A decade ago, says Klotman, this sort of dedicated pipeline from the clinic to administration was unheard-of.

“Now we have physicians and residents who come here because they know this pathway is available,” she says. “Faculty learn how to be leaders in an academic medical center. It’s a complete win-win.”

The team projects have one important ancillary benefit: they spark partnerships—sometimes lasting ones—among people whose paths might otherwise never have crossed.

“People from very diverse areas work together,” Ward says. “When the course is over, people often tell us they want the opportunity to keep working with some of their teammates. It’s all about developing relationships that cross hospitals, departments, and divisions.”

WAVE OF THE FUTURE

Building One Duke out of the disparate parts of an institution as large and multifaceted as this one isn’t easy.

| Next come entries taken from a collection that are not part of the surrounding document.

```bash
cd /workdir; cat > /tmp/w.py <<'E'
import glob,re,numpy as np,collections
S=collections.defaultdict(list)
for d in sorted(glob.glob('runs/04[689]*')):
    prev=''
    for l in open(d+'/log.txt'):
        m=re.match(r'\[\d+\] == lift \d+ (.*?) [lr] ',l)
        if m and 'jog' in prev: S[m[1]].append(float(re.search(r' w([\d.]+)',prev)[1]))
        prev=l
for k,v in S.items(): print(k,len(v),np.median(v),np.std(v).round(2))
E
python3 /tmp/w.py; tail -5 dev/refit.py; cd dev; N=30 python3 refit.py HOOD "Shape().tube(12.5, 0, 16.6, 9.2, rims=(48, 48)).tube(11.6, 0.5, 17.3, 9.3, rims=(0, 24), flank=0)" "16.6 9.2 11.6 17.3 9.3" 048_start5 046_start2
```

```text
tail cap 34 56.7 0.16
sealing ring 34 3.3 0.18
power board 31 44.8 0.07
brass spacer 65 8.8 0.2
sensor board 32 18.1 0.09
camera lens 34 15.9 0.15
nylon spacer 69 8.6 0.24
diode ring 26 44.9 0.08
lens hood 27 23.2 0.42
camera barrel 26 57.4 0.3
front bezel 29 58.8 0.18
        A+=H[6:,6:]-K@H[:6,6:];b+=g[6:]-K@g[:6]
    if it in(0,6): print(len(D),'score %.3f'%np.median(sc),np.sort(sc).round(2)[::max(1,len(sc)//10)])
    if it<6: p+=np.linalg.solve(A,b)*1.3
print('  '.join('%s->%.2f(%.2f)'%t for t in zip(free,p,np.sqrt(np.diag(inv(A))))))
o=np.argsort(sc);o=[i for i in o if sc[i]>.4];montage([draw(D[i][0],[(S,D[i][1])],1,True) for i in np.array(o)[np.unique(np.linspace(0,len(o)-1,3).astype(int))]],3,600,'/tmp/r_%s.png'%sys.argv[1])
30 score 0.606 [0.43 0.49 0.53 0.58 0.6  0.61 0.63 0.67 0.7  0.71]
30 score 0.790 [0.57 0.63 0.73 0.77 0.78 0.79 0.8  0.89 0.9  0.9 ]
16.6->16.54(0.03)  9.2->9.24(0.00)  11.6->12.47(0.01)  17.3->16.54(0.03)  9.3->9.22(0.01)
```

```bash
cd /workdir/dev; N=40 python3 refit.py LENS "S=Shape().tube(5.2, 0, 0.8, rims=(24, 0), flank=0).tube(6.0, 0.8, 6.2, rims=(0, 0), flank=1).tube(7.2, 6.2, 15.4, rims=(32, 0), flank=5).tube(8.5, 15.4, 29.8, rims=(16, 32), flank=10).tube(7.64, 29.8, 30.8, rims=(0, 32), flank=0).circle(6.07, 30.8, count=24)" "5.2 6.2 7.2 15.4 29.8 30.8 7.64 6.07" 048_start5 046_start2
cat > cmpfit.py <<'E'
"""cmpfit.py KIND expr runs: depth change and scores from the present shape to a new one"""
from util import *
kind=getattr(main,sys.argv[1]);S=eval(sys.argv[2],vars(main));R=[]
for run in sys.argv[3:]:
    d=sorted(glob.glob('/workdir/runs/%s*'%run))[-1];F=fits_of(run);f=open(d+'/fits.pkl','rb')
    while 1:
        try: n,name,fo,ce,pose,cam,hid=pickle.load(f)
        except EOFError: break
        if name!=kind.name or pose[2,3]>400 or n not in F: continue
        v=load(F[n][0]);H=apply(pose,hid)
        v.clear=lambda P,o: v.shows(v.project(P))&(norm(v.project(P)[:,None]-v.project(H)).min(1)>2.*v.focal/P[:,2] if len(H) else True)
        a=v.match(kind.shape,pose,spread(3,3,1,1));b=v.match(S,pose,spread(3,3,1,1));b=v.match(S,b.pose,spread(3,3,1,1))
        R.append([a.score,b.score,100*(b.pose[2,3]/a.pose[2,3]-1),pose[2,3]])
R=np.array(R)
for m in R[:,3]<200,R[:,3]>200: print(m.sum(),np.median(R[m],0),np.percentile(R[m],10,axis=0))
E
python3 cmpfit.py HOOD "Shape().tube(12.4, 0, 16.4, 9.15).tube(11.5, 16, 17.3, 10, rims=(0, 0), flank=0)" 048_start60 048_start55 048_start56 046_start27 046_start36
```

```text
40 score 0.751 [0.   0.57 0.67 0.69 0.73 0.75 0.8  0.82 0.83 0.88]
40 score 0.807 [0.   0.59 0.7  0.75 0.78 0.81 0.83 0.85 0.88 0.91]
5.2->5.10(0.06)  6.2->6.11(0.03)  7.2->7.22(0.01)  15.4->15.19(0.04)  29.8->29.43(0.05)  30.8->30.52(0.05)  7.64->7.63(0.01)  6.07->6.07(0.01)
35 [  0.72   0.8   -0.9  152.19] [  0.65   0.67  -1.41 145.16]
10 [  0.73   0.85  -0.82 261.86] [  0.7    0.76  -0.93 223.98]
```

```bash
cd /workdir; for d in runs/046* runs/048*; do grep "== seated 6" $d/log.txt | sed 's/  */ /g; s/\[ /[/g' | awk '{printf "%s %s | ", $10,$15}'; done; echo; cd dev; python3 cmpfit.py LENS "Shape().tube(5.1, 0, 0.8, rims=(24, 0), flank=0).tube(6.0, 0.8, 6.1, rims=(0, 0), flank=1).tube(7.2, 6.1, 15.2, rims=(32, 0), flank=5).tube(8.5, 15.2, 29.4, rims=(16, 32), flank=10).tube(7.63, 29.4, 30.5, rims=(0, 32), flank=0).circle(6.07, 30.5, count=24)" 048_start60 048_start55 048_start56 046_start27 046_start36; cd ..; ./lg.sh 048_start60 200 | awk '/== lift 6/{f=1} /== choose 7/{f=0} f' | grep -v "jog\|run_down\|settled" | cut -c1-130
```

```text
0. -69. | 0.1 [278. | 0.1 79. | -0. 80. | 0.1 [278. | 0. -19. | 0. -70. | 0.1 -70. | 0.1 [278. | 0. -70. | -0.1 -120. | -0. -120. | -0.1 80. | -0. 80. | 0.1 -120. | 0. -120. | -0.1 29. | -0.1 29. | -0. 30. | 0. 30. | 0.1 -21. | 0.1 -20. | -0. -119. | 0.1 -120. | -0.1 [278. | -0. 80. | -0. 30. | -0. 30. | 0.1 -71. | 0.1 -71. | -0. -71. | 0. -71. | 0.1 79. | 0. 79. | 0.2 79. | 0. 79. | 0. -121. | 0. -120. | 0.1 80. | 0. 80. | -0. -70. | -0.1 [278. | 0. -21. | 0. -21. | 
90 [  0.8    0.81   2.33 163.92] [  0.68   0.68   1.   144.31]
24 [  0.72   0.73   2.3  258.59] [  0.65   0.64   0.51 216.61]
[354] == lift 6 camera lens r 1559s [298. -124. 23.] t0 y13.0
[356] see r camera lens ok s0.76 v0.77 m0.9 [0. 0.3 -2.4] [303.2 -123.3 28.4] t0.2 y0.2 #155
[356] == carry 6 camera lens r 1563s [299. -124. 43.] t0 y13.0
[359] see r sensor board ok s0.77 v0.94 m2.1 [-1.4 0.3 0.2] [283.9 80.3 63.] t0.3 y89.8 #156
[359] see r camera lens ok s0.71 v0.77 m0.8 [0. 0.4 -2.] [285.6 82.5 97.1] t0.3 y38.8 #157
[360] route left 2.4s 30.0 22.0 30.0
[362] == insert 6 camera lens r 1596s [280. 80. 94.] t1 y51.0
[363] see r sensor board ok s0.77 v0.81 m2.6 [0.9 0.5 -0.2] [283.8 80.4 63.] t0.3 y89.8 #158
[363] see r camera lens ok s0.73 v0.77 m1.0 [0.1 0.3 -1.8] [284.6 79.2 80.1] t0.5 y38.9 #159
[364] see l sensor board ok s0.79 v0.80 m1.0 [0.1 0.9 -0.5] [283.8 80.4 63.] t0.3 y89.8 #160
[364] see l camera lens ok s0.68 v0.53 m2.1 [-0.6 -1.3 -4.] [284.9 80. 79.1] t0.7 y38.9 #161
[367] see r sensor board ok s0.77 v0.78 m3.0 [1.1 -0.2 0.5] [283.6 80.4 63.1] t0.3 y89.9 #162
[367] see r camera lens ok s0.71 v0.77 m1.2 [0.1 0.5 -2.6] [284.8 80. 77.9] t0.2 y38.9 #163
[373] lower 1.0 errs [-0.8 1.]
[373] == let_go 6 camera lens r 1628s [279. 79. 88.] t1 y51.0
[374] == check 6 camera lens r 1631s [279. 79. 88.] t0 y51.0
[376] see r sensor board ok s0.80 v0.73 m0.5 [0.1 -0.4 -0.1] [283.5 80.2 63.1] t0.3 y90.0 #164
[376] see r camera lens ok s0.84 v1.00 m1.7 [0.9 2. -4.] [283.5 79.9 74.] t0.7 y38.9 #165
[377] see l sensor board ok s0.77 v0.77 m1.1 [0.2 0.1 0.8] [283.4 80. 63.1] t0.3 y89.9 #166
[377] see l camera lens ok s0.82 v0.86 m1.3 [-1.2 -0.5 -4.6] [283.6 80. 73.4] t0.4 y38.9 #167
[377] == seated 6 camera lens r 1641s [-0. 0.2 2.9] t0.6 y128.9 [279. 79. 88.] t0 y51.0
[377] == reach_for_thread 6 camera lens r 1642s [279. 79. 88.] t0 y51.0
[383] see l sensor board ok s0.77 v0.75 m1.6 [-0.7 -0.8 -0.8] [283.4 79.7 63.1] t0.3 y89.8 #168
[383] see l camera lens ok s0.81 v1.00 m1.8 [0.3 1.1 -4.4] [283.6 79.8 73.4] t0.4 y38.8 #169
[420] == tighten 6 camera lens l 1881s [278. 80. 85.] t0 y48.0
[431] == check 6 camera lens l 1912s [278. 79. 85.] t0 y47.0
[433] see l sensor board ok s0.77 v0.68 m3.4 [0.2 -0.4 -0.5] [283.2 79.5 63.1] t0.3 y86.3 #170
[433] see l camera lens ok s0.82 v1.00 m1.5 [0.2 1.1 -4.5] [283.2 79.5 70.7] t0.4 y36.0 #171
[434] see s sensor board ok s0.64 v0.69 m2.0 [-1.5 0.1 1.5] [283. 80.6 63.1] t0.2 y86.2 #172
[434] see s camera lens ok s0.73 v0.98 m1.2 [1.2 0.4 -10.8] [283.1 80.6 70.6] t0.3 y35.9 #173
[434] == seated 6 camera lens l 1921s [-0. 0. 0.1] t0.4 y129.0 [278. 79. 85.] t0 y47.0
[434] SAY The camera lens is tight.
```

“You do it one program at a time,” Klotman says. “Some are harder than others. Sometimes you have to break down some barriers and put together teams of people who don’t traditionally work together. But if you get smart people together and try new things, good things happen.

And then you build on your successes.”And the successes are happening, says DIHI’s Balu.

"Health care is now a transdisciplinary space.
The institutions that capitalize on that are going to lead the way."

-Suresh Balu

“This is a new way of doing things,” he says. “Health care is now a transdisciplinary space. The institutions that capitalize on that are going to lead the way. At many institutions, the medical school doesn’t talk to the rest of the campus, and the rest of the campus doesn’t talk to the health care delivery units. Here, we are enabling a new model that taps into every part of the institution to come up with the best solutions. This is the wave of the future, and Duke is out in front.

"Even as they work to break down barriers to partnerships within Duke Health, Klotman and her team are actively engaging the broader Duke universe.“Imagine the potential of world-class engineers, data scientists, policy experts, and others across campus working side by side with Duke School of Medicine faculty,” Klotman says. “That’s the world we’re building.”